Map of the Uganda-Kenya Border showing location of Chepkube and Cheptais

COMMENT | Alfred Geresom Musamali |  The trending of former journalist Agnes Nandutu on social media this month reminds me of the late 1970s coffee smuggling through Chepkube and Cheptais sokos (markets) on the eastern side of the Uganda-Kenya border in the East African Community (EAC) (See Google Map).

The two sokos , along with two others called Chepiungu and Kapchanga which I have been unable to locate on today’s map, were the main outlets for Uganda’s Arabica coffee at the peak of the magendo (intense coffee smuggling) period of 1975 to 1979. By then, the Agnes Nandutu trending, was not one of the current dual (along with her senior sister Gorreti Kitutu) Bamasaaba Honourable Members of Parliament (MPs) that double as ministers for Karamoja in the Uganda Government who has, in Nandutu’s own words, “been baptised by fire”  over some comparatively overblown government roofing sheets scandal.  Instead, the other one was a young, beautiful, industrious Umubukusu housewife who mysteriously disappeared near one of the four markets and has never been seen again despite pleas from her husband and children as well as their relatives and friends.

The Babukusu (sometimes derogatively referred to as Bakitoosi) are Bamasaaba on the Kenyan side of the border and, except for a mix with some Kiswahili words here and there, speak the same Lumasaaba, share the same names and undergo the same circumcision rituals as the Bagisu (Bamasaba in the former Bugisu district whose main city is Mbale in Uganda). The ancestral lands of the Babukusu stretch from parts of Usian Gisu county (around Eldoret), through Bungoma county, Trans Nzia county (around Kitale) and, maybe, parts of Kakamega (around Webuye).

The less adventurous Bamasaaba of those days were known to roam around the said ancestral lands on both sides of the border but the more adventurous ones could also reach places as far as Soroti, Tororo, Jinja and Kampala in Uganda as well as Kisumu, Nairobi and Mombasa in Kenya.
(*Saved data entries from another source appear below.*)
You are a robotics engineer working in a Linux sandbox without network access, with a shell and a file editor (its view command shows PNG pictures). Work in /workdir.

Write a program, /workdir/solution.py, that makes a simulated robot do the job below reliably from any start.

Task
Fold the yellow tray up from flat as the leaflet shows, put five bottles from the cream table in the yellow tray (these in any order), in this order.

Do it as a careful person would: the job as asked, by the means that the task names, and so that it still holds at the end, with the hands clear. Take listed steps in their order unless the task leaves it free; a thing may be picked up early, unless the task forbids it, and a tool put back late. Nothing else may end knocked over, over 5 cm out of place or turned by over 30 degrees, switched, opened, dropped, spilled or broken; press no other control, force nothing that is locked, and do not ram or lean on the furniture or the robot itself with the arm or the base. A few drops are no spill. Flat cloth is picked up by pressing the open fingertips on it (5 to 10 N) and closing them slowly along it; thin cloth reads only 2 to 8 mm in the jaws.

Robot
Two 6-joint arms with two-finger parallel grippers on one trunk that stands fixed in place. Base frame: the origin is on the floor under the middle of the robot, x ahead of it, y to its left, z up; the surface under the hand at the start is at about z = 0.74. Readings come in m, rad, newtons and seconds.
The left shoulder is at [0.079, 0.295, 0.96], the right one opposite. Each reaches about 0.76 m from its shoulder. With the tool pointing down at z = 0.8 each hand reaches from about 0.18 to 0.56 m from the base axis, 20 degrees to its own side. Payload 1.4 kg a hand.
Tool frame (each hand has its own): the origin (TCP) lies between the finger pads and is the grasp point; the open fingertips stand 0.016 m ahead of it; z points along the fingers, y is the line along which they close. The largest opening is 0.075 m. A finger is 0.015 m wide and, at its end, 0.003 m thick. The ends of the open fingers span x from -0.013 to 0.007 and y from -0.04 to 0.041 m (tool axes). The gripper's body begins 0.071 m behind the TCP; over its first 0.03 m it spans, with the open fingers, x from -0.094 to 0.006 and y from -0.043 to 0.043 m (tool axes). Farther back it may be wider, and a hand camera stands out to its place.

So, to send his message far and wide, the persona of Nandutu’s husband (presumably played by Wanyonyi wa Musungu) took, not to Twitter or Tictok or other modern technological tools, but to a guiter through whose sharp-stringed rhythm he lamented her departure. He sang:

Agnes Nandutu yaya, siaba sina;
Agnes Nadutu yaya, nukobol’engo.
Wandekhela babana bakali, siaba sina;
Wandekhela babana bakali, n’ukobol’engo;
Wandekhela tsingunyi tsingali, siaba sina;
Wandekhela tsingunyi tsingali, n’ukobol’engo;
Basaali boowo bareba, siaba sina;
Basaali boowo bareba, n’ukobol’engo….

Literarily translated, the person was wondering what had happened to Agnes Nandutu so that she could abandon him in solitude, with many childred and very inquisitive parents. He sang the lines in couplets (twos), with the end of the first line questioning what happened ( siaba sina? ) and the second line pleading that his wife returns home (n’ukobol’engo ).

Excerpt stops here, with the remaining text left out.